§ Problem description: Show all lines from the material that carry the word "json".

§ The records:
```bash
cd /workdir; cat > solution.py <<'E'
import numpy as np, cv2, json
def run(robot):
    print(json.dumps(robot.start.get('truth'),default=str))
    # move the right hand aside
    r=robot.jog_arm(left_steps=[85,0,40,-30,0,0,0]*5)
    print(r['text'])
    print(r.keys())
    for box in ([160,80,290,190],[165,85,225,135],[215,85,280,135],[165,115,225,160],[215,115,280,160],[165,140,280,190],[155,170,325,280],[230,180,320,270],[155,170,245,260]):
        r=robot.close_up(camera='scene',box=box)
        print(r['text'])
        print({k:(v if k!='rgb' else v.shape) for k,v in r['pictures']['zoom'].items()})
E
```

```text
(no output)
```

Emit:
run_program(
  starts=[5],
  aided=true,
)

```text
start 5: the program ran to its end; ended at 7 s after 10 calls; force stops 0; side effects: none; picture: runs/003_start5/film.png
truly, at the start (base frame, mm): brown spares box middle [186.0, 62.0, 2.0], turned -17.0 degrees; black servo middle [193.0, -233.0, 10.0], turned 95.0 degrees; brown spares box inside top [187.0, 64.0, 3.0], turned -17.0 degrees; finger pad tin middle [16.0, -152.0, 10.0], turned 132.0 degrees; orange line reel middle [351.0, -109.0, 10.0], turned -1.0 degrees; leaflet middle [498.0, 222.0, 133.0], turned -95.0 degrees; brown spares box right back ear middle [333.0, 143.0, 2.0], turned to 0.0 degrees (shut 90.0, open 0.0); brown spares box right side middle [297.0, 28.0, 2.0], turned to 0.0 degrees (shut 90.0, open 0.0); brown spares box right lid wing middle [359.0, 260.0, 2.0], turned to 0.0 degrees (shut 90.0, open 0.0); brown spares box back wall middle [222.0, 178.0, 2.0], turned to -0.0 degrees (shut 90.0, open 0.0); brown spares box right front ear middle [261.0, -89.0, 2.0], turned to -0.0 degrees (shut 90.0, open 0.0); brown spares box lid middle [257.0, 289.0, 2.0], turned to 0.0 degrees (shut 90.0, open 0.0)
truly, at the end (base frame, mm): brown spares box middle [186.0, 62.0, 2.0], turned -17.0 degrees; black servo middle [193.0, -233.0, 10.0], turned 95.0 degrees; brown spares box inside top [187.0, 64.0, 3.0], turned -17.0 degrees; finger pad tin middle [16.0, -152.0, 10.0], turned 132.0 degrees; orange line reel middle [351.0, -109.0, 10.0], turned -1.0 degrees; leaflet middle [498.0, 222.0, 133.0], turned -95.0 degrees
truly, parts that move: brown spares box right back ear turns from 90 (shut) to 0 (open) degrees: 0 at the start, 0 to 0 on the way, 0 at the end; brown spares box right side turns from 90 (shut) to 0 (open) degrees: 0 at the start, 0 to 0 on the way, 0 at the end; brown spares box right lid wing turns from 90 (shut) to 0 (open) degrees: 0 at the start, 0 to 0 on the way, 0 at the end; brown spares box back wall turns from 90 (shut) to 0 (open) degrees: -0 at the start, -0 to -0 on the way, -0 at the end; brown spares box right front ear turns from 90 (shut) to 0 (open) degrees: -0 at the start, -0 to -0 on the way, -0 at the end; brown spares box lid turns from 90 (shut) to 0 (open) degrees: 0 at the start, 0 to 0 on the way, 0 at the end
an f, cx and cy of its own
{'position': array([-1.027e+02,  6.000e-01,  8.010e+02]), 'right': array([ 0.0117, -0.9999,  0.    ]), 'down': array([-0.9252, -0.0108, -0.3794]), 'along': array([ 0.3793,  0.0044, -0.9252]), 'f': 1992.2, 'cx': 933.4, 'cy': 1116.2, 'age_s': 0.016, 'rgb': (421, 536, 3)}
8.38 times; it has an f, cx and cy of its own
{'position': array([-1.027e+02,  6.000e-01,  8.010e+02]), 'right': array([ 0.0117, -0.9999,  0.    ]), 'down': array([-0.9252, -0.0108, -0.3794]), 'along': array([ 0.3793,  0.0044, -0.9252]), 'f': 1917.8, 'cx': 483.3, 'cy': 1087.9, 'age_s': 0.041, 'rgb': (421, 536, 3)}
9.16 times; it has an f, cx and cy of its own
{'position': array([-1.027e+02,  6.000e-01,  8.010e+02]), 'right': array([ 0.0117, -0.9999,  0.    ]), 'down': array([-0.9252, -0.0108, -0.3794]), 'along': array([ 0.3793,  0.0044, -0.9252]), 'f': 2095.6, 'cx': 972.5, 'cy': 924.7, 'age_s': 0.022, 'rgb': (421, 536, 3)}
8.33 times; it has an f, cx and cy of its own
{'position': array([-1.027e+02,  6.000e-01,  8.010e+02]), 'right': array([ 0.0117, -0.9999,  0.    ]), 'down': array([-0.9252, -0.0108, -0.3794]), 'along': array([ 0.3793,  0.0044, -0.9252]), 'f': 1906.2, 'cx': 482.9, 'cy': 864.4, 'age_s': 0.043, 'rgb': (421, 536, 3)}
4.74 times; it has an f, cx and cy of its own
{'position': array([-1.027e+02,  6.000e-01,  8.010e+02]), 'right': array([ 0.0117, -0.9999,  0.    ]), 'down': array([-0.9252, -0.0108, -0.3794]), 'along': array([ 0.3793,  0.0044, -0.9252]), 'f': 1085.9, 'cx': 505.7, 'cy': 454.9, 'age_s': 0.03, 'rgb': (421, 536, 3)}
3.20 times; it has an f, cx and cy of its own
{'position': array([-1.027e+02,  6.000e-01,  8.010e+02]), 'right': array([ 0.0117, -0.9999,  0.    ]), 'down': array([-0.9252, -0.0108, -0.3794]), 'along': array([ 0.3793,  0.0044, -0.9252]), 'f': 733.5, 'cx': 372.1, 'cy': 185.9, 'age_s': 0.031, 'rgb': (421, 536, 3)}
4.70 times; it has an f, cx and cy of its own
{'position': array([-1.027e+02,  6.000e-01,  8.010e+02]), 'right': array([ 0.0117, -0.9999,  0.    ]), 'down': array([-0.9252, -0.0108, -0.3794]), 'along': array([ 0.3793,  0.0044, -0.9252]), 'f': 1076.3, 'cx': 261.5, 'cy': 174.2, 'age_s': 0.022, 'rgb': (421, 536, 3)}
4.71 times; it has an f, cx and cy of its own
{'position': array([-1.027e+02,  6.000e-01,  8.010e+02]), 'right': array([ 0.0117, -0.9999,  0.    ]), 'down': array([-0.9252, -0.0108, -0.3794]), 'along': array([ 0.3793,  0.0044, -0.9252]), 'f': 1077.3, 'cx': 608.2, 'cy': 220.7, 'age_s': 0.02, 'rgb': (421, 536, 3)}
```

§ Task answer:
import numpy as np, cv2, json
    print(json.dumps(robot.start.get('truth'),default=str))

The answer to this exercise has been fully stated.